Гарик беззвучно зашевелил губами.
– Ма-ама, – лениво произнёс Миша.
– Что, мама? Ты лучше посмотри на своего братика, и она повернула голову в сторону Гарика. – Ты думаешь, я не знаю, что ты, недошлёпыш, делаешь у Светки с первого этажа, да она тебе в матери годится!
– Ну и что? – снова лениво отозвался Миша.

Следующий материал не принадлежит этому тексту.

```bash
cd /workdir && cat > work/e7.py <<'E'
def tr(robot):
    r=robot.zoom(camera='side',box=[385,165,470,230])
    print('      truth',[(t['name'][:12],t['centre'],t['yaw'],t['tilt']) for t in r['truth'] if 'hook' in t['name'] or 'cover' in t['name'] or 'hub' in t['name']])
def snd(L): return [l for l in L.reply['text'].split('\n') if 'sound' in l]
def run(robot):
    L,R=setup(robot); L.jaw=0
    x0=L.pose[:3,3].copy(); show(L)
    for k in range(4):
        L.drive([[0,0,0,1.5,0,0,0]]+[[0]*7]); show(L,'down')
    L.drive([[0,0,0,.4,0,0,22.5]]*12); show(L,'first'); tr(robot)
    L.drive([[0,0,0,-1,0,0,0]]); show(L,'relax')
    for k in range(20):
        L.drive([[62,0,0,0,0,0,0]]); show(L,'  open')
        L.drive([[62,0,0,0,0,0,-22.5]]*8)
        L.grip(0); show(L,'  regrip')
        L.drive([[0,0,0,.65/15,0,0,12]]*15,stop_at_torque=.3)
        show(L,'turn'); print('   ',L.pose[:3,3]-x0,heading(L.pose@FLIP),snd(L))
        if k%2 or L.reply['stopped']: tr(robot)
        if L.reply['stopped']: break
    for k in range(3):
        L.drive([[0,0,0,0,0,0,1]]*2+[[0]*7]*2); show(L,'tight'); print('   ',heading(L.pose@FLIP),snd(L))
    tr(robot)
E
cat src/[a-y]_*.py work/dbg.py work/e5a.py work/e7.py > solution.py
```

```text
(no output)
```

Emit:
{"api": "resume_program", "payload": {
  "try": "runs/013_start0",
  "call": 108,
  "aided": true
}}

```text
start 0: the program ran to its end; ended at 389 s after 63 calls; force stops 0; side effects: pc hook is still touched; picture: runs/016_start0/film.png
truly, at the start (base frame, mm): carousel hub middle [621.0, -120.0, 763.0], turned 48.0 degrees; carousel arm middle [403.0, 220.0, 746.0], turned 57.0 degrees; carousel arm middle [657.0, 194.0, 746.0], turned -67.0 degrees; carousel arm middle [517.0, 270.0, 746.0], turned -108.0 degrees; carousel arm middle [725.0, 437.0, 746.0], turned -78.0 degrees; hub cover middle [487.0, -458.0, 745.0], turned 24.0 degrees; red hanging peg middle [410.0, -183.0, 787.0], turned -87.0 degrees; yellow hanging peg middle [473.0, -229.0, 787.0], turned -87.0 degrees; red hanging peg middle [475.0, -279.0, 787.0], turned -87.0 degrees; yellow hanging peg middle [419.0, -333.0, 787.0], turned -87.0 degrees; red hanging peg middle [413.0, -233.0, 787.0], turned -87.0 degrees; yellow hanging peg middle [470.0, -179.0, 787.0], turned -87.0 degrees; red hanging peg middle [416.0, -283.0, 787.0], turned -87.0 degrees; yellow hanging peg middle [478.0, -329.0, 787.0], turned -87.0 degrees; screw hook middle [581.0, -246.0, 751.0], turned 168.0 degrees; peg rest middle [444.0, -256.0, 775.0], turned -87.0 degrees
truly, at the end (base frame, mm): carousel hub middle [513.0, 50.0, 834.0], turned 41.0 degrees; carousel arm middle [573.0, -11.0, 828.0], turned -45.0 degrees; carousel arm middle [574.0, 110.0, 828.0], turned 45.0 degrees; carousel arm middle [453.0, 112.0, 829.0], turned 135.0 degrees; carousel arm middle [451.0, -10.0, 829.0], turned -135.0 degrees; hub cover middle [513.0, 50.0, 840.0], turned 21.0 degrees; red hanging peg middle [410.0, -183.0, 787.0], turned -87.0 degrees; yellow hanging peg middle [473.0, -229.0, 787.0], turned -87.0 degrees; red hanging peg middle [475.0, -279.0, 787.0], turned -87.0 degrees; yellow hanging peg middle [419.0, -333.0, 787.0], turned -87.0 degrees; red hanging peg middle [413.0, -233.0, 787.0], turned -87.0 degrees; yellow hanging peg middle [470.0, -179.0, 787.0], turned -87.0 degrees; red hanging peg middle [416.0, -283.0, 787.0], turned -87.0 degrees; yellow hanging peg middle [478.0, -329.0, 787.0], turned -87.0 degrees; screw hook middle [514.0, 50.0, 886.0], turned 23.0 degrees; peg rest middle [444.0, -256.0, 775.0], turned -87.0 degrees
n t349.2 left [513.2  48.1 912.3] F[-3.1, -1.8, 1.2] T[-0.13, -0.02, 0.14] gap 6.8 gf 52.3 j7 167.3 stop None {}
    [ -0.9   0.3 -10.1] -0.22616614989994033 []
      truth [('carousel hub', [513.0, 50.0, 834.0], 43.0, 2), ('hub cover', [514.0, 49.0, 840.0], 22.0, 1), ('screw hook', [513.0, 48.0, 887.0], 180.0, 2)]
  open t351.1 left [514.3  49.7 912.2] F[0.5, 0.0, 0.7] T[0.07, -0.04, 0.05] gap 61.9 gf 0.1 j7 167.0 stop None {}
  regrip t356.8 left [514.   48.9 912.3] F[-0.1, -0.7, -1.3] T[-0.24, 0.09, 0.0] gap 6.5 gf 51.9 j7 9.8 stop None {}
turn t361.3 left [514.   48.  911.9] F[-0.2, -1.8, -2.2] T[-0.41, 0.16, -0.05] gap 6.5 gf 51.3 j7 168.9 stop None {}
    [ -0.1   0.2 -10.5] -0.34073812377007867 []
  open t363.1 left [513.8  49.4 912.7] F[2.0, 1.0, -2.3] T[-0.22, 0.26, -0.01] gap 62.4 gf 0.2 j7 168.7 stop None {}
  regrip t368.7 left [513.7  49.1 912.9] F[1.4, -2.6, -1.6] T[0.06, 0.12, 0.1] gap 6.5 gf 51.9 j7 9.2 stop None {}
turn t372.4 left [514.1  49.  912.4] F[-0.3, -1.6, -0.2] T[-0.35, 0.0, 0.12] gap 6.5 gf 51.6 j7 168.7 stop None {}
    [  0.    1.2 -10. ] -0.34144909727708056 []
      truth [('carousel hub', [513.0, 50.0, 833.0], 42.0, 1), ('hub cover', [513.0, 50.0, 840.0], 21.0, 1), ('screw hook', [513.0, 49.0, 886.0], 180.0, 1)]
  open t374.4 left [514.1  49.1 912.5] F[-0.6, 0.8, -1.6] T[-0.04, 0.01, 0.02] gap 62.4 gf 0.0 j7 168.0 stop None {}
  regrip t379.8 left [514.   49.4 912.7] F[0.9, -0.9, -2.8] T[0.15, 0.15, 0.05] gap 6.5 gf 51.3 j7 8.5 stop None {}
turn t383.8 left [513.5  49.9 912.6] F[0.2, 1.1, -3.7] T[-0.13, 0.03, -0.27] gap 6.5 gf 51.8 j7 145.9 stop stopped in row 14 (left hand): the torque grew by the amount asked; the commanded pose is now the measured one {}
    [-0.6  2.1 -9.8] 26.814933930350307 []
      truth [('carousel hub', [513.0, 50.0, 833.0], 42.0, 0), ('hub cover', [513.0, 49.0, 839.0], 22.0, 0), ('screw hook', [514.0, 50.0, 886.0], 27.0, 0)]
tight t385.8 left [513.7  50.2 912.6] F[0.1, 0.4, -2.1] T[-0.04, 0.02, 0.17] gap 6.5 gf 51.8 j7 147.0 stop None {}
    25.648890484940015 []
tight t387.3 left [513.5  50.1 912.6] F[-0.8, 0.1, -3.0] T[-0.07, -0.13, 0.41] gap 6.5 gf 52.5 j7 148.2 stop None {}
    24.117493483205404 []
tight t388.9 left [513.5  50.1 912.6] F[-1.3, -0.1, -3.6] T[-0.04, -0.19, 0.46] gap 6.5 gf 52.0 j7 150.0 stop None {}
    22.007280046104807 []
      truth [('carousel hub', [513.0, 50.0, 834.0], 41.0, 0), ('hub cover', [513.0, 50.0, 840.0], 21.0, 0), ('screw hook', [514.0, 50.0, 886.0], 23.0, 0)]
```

Миша недолюбливал Гарика, Гарик не любил работать, и в этом они были едины. Куна тоже не любила работать, а ещё она не любила Нюму, но Нюма был добытчиком. Куна не могла понять, как ему при его мозгах это удаётся. Но она себя уговорила не думать об этом, ведь ей можно думать о том, о чём Нюма никогда себе не позволит думать.
Но разговор сейчас не о Куне, а о Мише. Миша всегда отвечал на вопрос вопросом. Вопросы были разные, а ответ один: «А зачем?» Ни одно предложение он не договаривал до конца, ему было лень. Миша любил фразы с оборочками, точнее, с оборванчиками, похожими на бахрому плюшевой скатерти. Фразы у него обрывались, скатывались, как хлебные крошки на столе в шарики, и он швырял их в лицо то Куне, то Гарику. Миша мечтал жить отдельно. Мечта тихо посмеивалась над ним то ли от отчаяния, то ли от того, что ей приходилось делить с Мишей один кров на двоих. Она тоже хотела жить отдельно от Миши.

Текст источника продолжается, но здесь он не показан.